Son influence a rayonné sur le monachisme de Gaza (dont Barsanuphe et Jean), mais aussi sur le monachisme du Sinaï (Jean Climaque, Grégoire le Sinaïte…) et sur le monachisme syrien. Il propose dans ses recueils ascétiques des conseils très concrets aux novices et aux moines, tant sur leur vie spirituelle que sur la façon de se tenir à table.
« Dans ces recommandations se mêle au code de la politesse la délicatesse de l’amour fraternel, et on remarque combien le souci de la charité fraternelle est central », écrit le père Nicolas Egender, bénédictin de l’abbaye de Chevetogne en Belgique (3).
Il est mort dans le sud de la Palestine après avoir, selon Pierre l’Égyptien, bénéficié d’une vision de saint Jean Baptiste. Ses biographes ne sont pas tous d’accord sur la date de sa mort, qui aurait eu lieu entre 488 et 491.
Dans quel contexte a-t-il vécu ?
C’est à partir du IVe siècle, et surtout après les remous liés au concile de Chalcédoine (en 451), que la vie monastique s’est fortement développée dans la région de Gaza. À l’époque, Gaza est encore, avec Athènes et Alexandrie, une forteresse de la culture païenne du monde grec.
Mais cette ville est aussi célèbre pour son école de sophistes devenue chrétienne, d’où sortent l’évêque Aenéas, le rhéteur Chorikios ou encore le théologien Procope. La région, située le long de la Méditerranée, est alors un carrefour où se retrouvent des chercheurs de Dieu venus du nord (Antioche, Beyrouth) et du sud (Égypte, Sinaï), souvent par le biais de Jérusalem.

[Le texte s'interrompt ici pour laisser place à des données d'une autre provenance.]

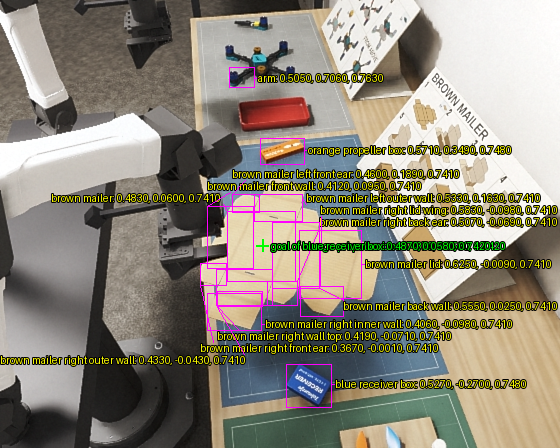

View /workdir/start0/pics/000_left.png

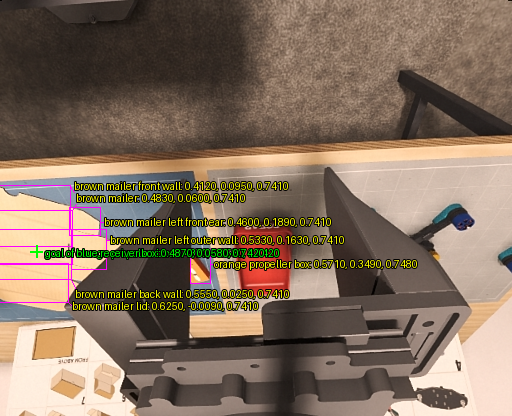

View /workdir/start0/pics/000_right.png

Depuis saint Hilarion au IVe siècle, jusqu’à Dorothée au seuil de l’invasion arabe, dernier représentant de cette lignée monastique, Gaza connaît ainsi la construction d’églises grandioses ainsi qu’une certaine floraison monastique.
Abba Isaïe est toujours resté marqué par le monachisme égyptien. Selon le père Egender, Gaza « a gardé la spontanéité originelle de Scété », ce qui en a fait un monachisme « ouvert, où le père spirituel, souvent cloîtré, exerce son ministère charismatique par l’intermédiaire d’un disciple, mais où la structure cénobitique (vie monastique en communauté, NDLR) n’est pas absente ».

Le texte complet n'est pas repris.